Spaziergang. Jérôme fragt nach meinem Leben. Zu persönlich. Ich küsse ihn impulsiv. Leidenschaftlich. ‘Nur Spaß, keine Liebe.’ Gib ihm Zimmernummer. Nachts, nach dem Essen, ruft Max endlich. Süß, aber zu spät. Serge nähert sich im Lift. ‘Jérôme hat Kondome von mir.’ Vulgar. ‘Du bist eine Stute zum Reiten.’ Sein Blick entkleidet mich. Erregung mischt sich mit Wut. Jérôme wartet. Sex mit ihm? Enttäuschend. Timid, kein Orgasmus. Kondom am Boden, Ekel.
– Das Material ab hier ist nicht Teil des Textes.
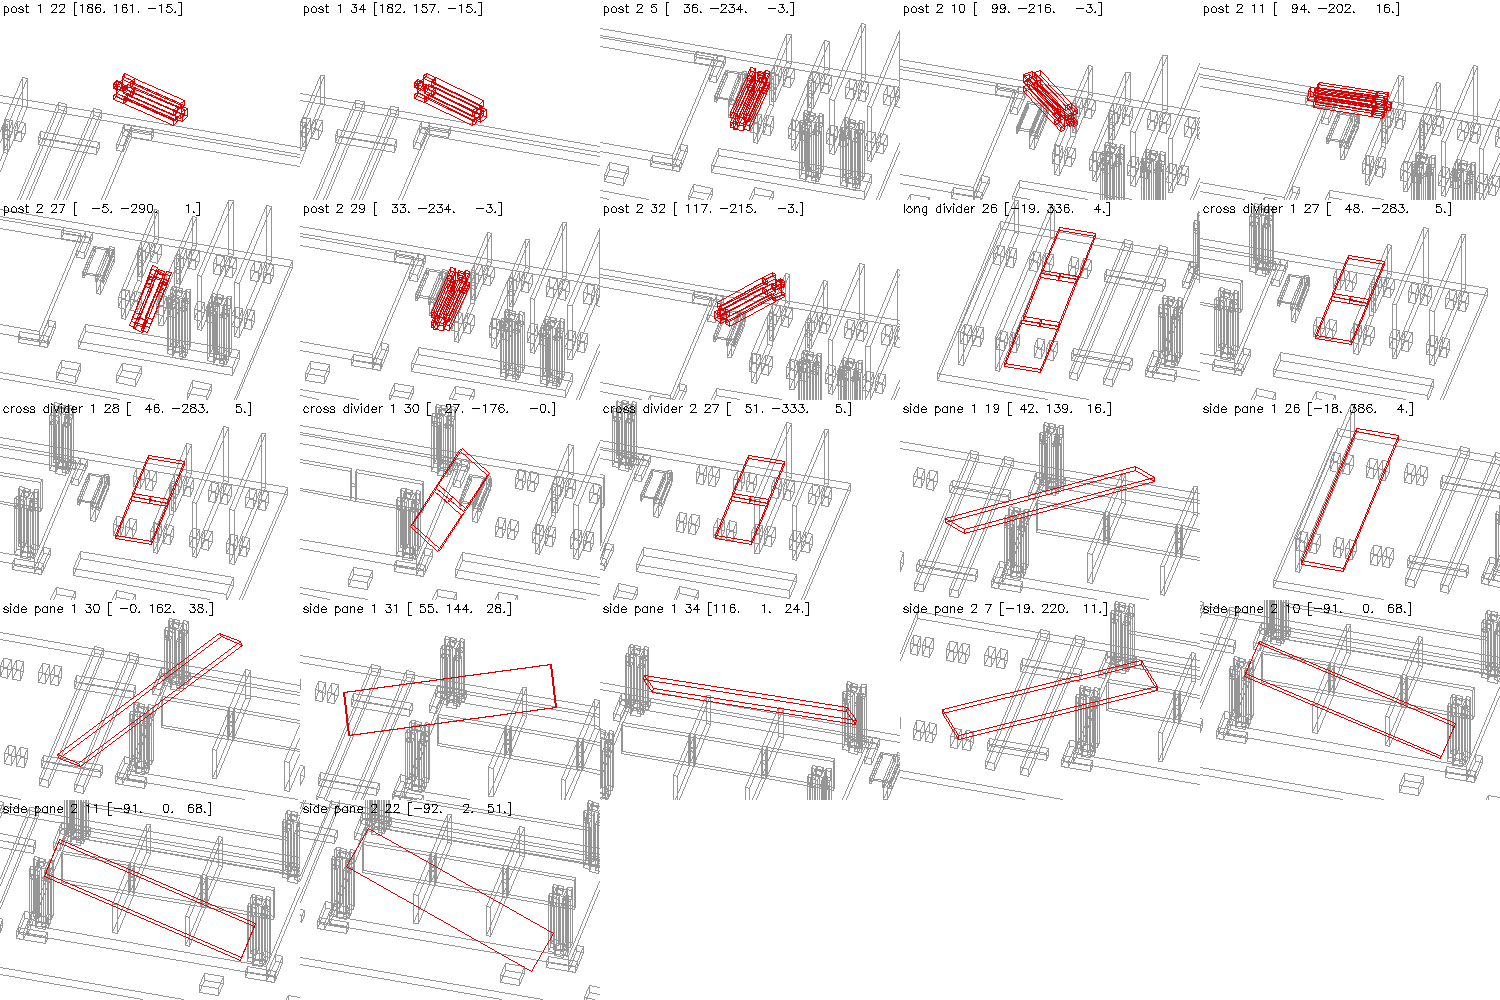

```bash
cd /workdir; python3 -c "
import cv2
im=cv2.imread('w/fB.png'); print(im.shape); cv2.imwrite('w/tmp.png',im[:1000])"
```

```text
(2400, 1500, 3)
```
Der rohe Höhepunkt und der Abschied

Nächster Tag. Serge provoziert: ‘War’s gut mit ihm?’ Ich ersticke am Kaffee. Fliehe in die Toilette. Er folgt. Hand auf Arsch. Finger unter Rock, in Slip. Nass. ‘Du willst es.’ Küssen am Hals. Finger am Kitzler. Klingel. ‘Später lutschen.’ In der Konferenz, Hand auf Schenkel, auf meinem Schoß sein harter Schwanz. Er referiert. Dominant. Pause: Hinter Bühne. ‘Knie dich hin.’ Saugen, schlucken sein Sperma. Techniker hören zu.

Mittag. Serge zu Jérôme: ‘Sie hat mir geblasen.’ Ab in sein Zimmer. Gegen Wand. Rock hoch, Slip beiseite. ‘Bist du nass? Sag’s!’ ‘Fick mich!’ Hart rein. Orgasmus explodiert. Klaps auf Arsch. ‘Gute Stute. Heute Abend ohne Slip.’ Gehorsam. Erregt.

Abend. Mit Kumpels. Panik. Fliehe. Laufe am Strand. Marc findet mich. Reden bis tief in die Nacht. In meinem Bett, nur kuscheln. Morgen: Sein Ständer. SMS von Max: Er geht. Kuss wird Liebe. Langsam rein. Augen in Augen. ‘Ich liebe dich.’ Höhepunkt gemeinsam. Bleiben wir zusammen.

Während ich im Zug heimfahre, Meerwind im Haar, Salzgeschmack auf Lippen. Anonyme Nächte, aber Marc… der Anfang von allem. Unvergesslich.